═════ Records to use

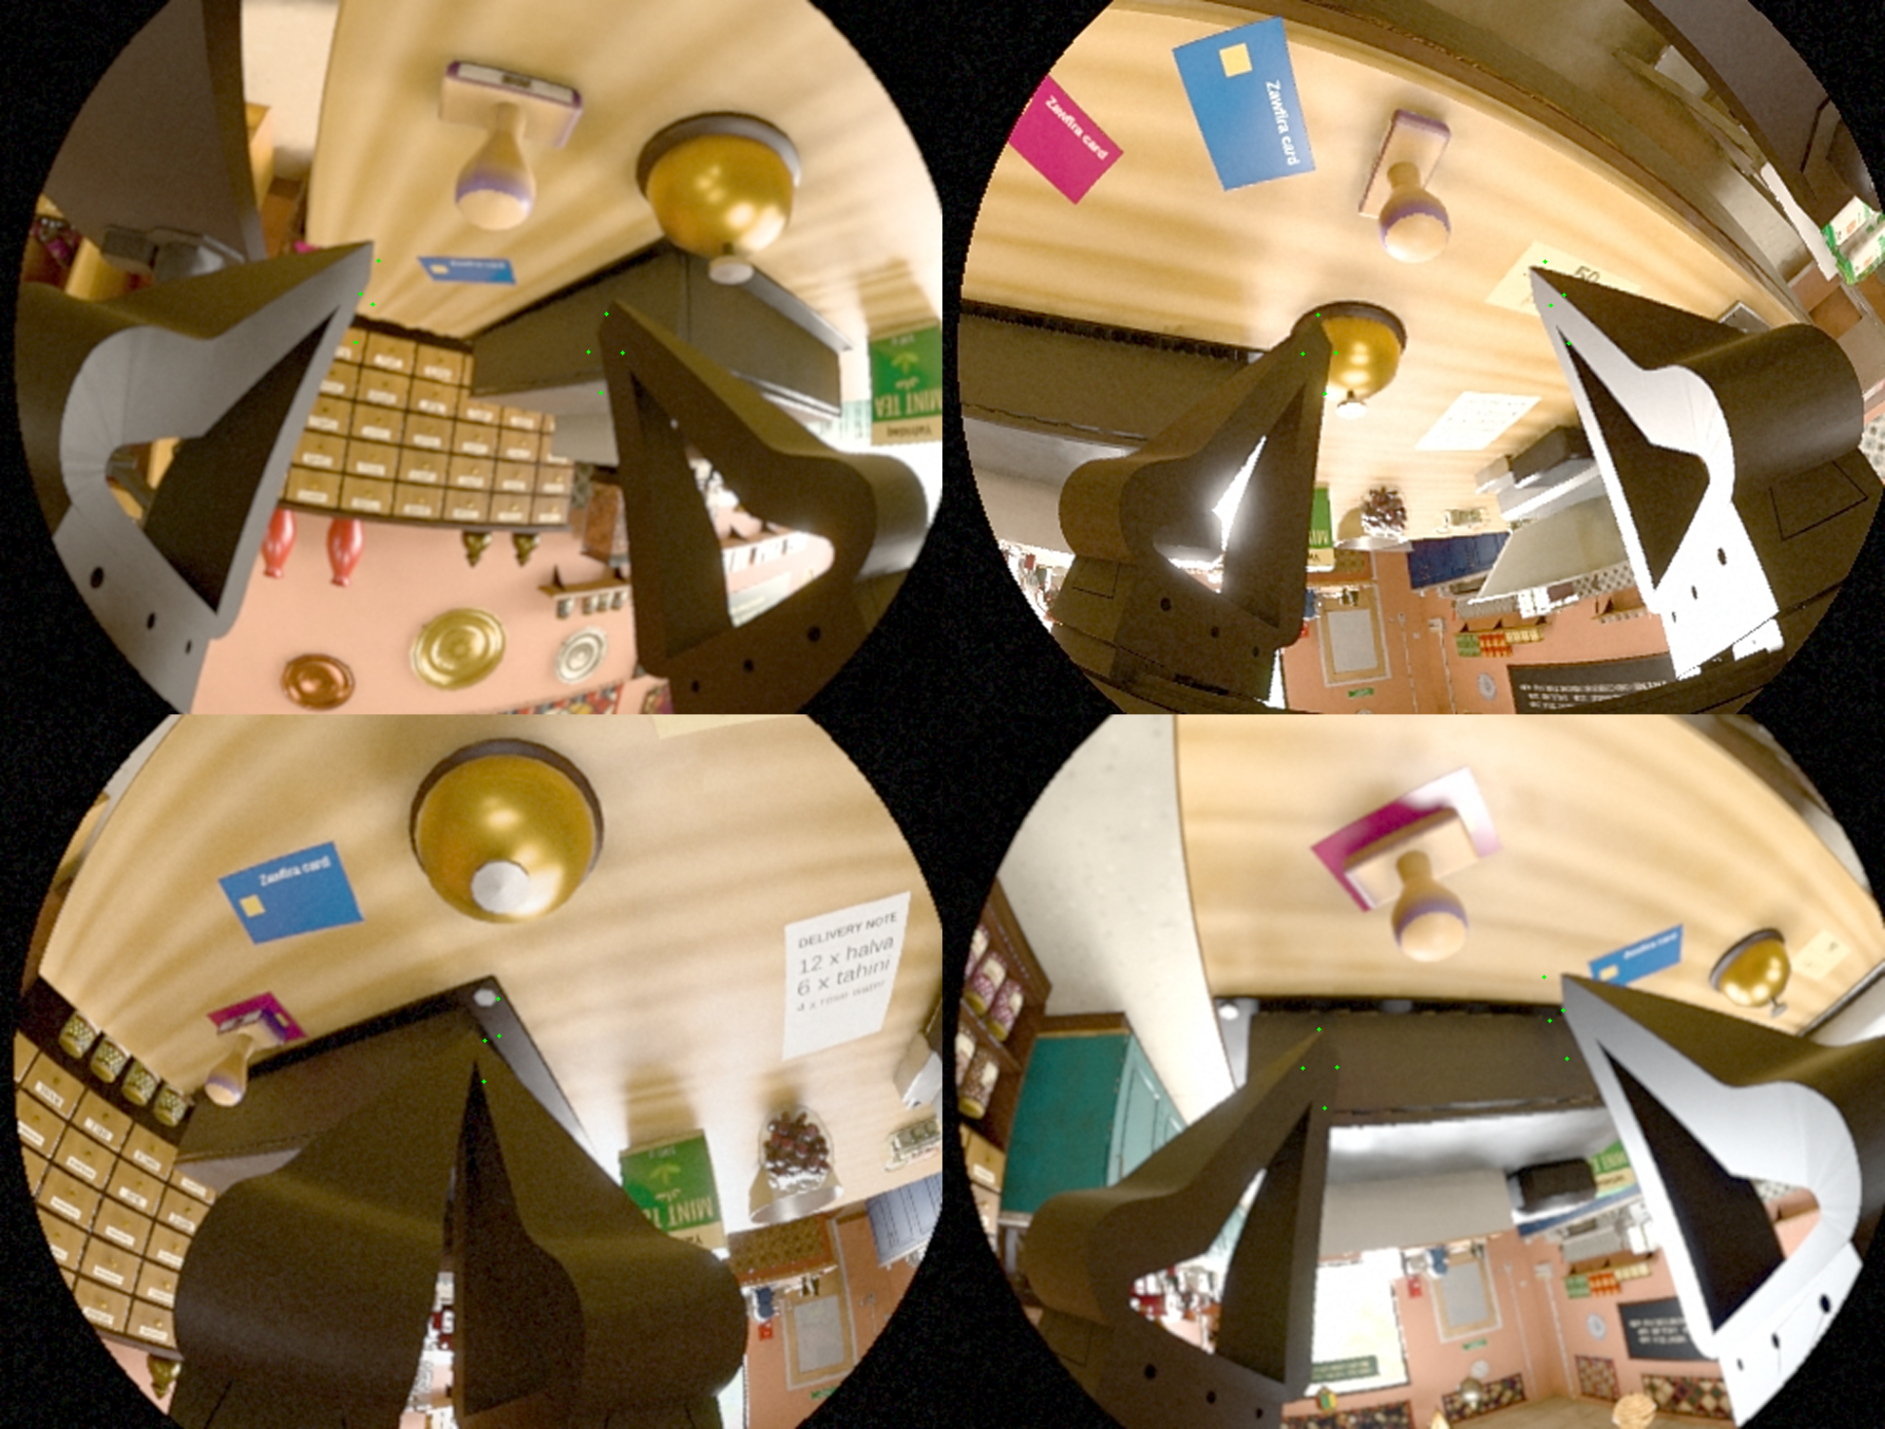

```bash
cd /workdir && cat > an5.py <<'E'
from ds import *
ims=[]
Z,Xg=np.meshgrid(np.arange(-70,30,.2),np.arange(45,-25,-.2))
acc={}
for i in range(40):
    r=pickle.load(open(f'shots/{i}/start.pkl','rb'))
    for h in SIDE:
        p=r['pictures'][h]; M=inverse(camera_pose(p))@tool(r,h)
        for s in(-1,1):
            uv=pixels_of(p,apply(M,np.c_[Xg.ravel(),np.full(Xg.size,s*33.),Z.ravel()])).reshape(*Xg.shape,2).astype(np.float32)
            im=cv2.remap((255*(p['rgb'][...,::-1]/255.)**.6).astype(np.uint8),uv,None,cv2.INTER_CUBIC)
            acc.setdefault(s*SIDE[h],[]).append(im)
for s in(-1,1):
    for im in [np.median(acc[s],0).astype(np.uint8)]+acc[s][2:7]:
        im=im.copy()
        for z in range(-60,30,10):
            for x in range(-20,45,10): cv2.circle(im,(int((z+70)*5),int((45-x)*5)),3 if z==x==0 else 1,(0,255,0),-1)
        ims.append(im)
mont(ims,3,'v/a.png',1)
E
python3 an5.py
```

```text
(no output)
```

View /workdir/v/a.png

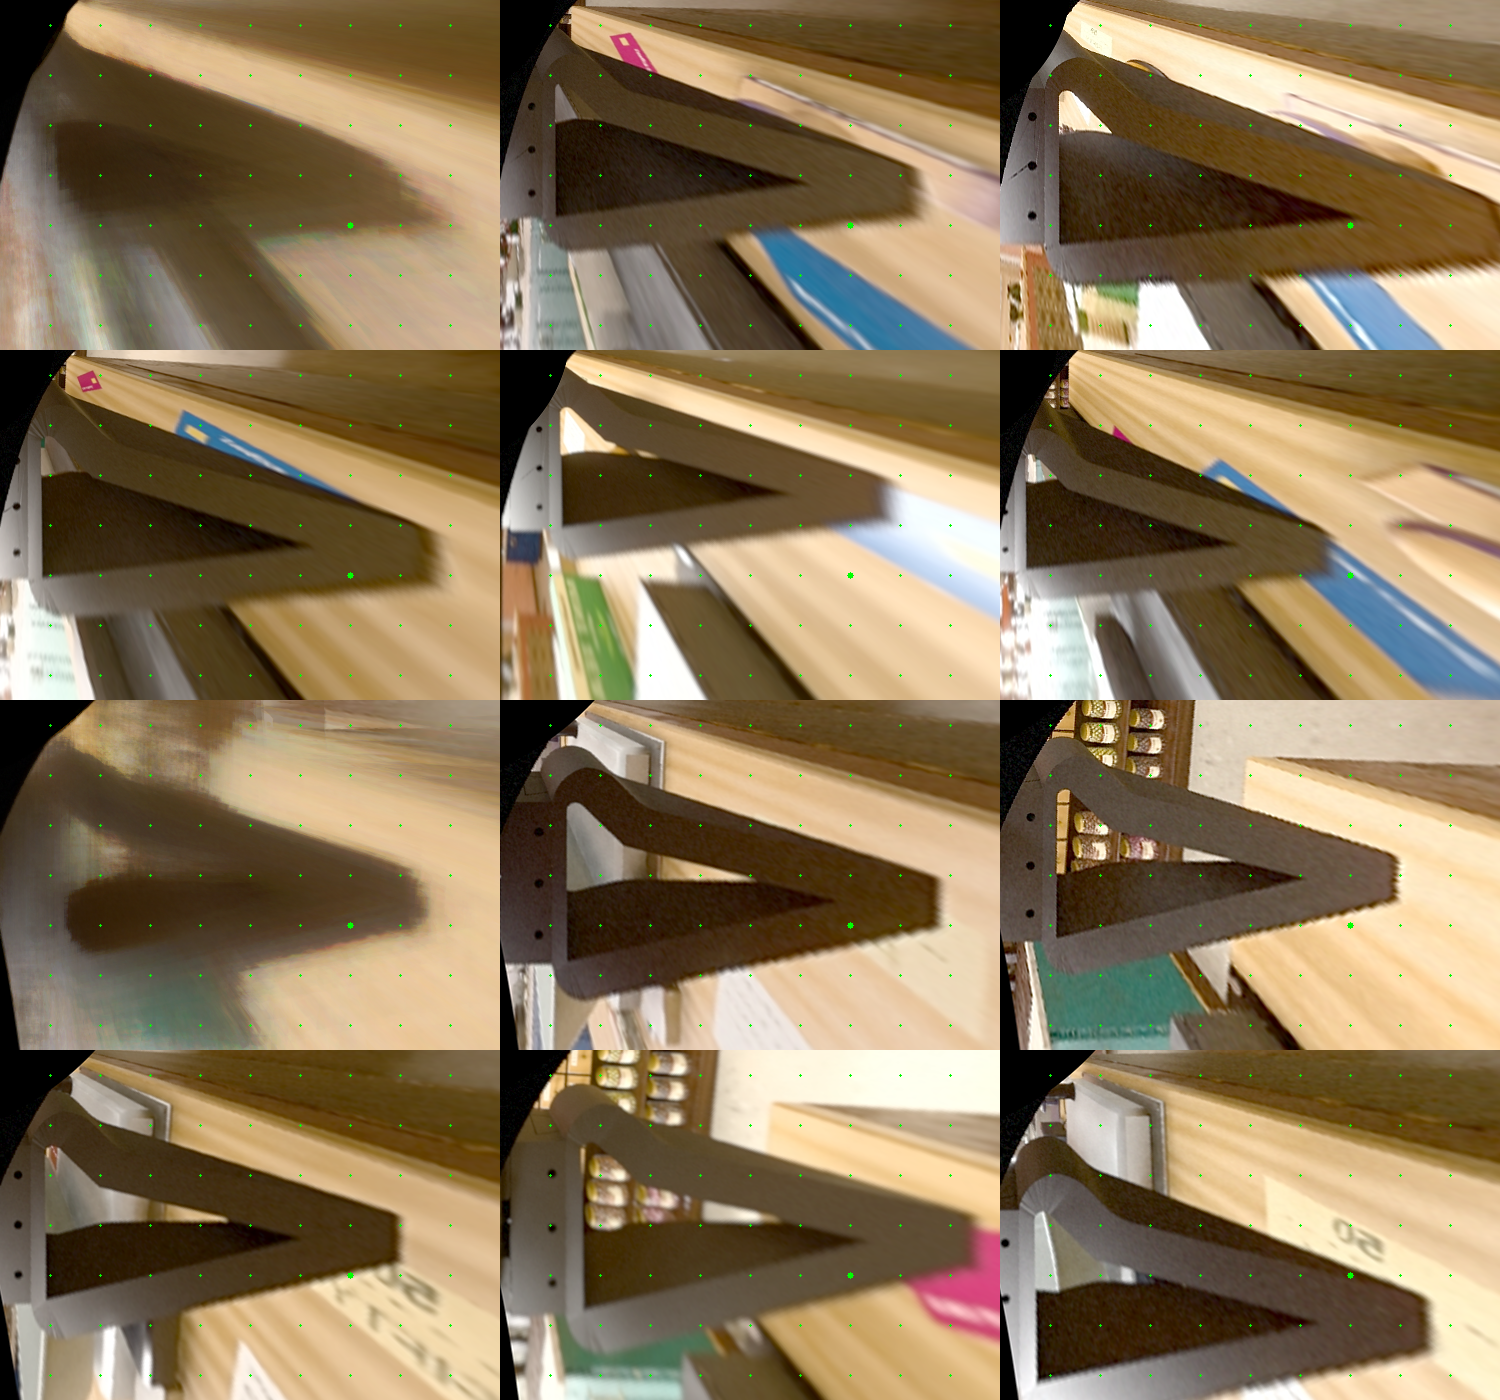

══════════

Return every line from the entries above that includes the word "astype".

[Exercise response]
            uv=pixels_of(p,apply(M,np.c_[Xg.ravel(),np.full(Xg.size,s*33.),Z.ravel()])).reshape(*Xg.shape,2).astype(np.float32)
            im=cv2.remap((255*(p['rgb'][...,::-1]/255.)**.6).astype(np.uint8),uv,None,cv2.INTER_CUBIC)
    for im in [np.median(acc[s],0).astype(np.uint8)]+acc[s][2:7]:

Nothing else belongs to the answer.